I Read at meeting of the Otological Section, New York Academy of Medicine, February 16, 1903.

The following are the noteworthy features in these cases. (The case histories will be published at the end of the paper.) In the first group, cases of simple caries, the operation was performed in two (4, 9) on account of an almost complete stenosis of canal. An imperfect operation had been done elsewhere without a plastic, the disease remained and the canal was stenosed.
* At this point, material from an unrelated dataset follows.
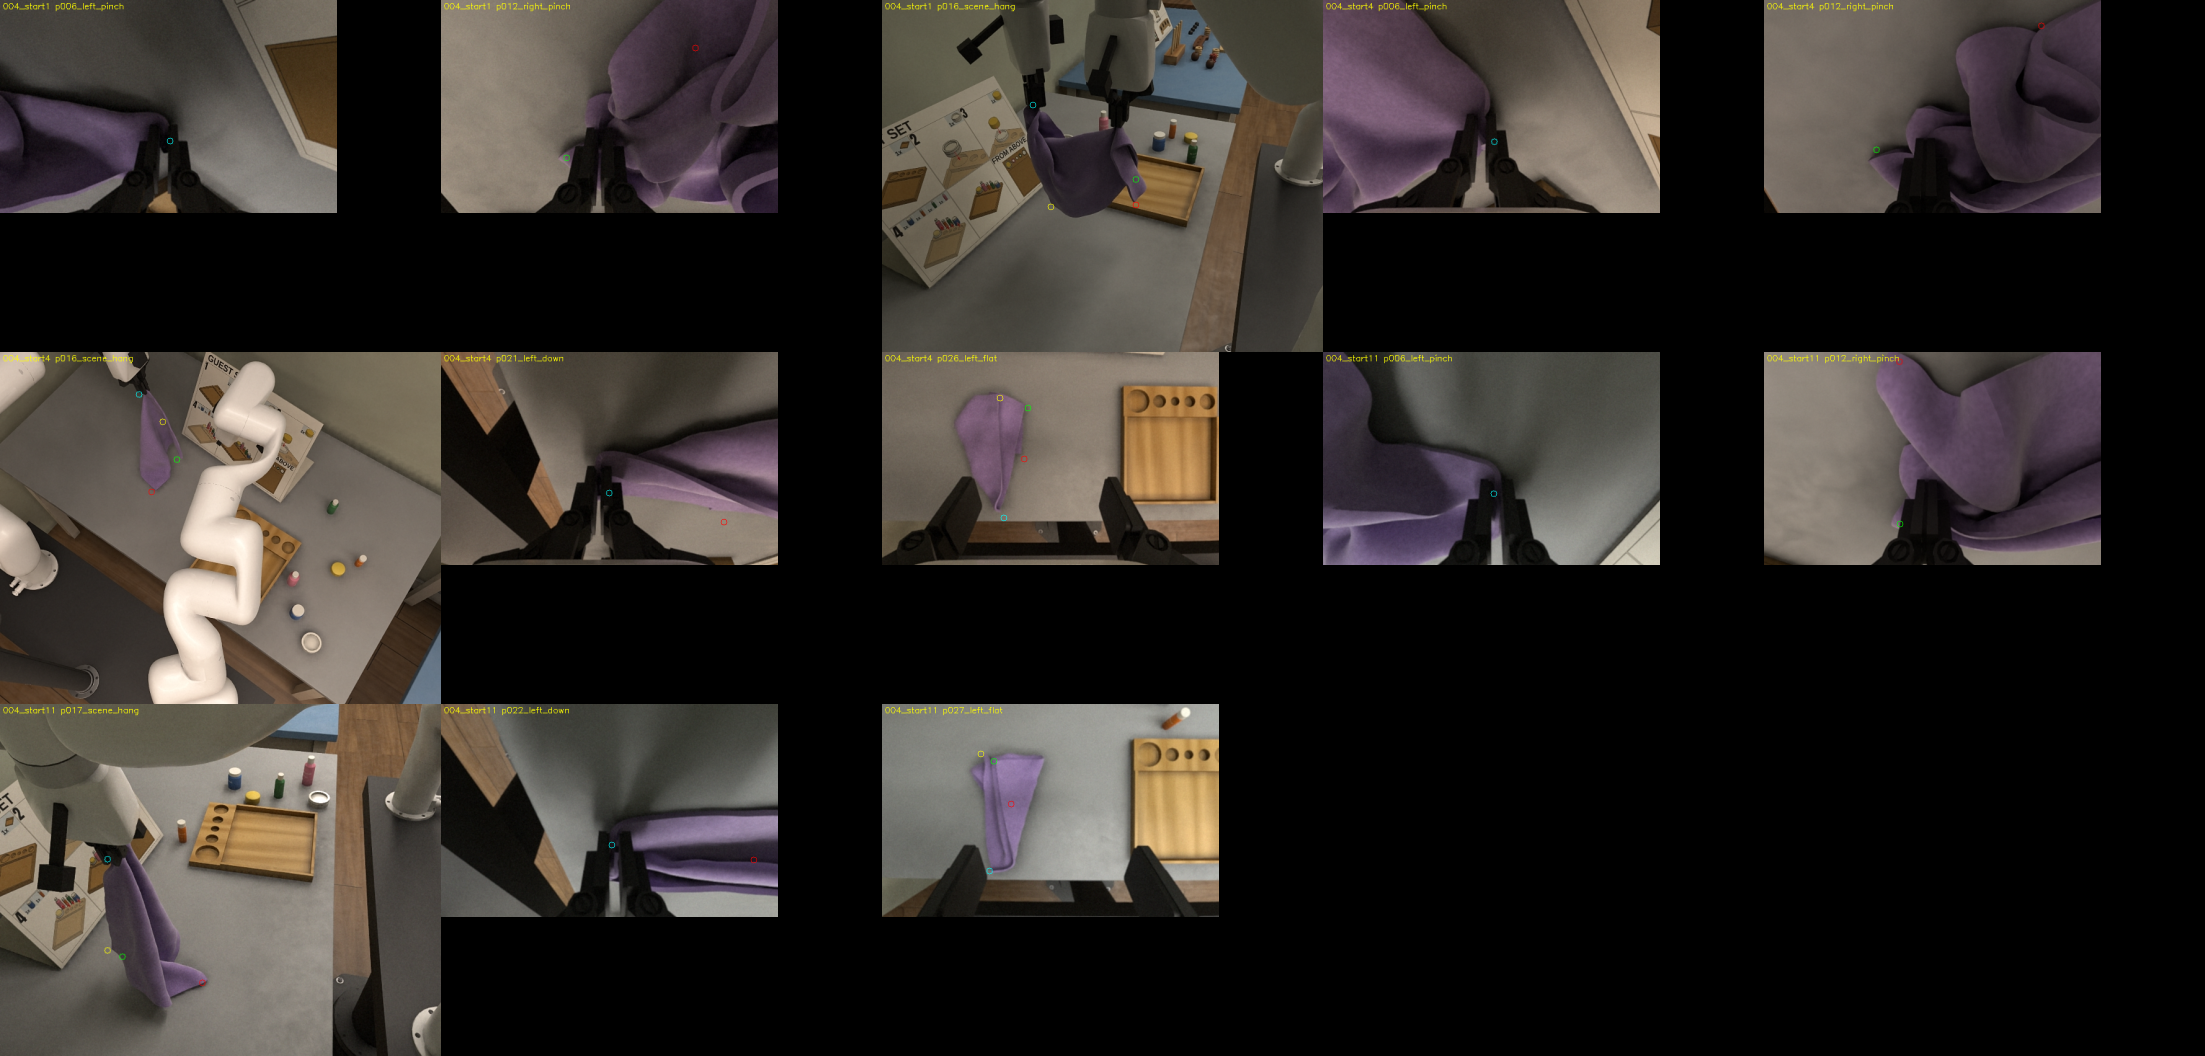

In one of these (9) a small exostosis was found on the external semicircular canal, the patient had been totally deaf for a number of years, and the medial tympanic wall was absolutely smooth and bony without any details, the window-niches being obliterated. In the third (6) the patient suffered from caries in the posterior segment of the tympanum and antrum associated with profuse and obstinate granulations which resisted repeated minor operations. At the radical operation after the antrum and attic had been cleaned out, every attempt to curette the posterior tympanic wall was followed by a facial convulsion so that this area remained untreated. The case healed promptly except for this area, which to-day after 14 months though very much contracted in size is still unhealed. In the fourth case (27) after long conservative treatment the Stacke operation was performed, when at ossiculectomy the ossicles were found normal and the antrum full of granulations. The radical operation was done in one case of caries to improve the hearing at the earnest solicitation of the patient. Bone conduction was reduced. No stapes was found. Skin grafts were inserted and the wound healed rapidly but the hearing was not improved.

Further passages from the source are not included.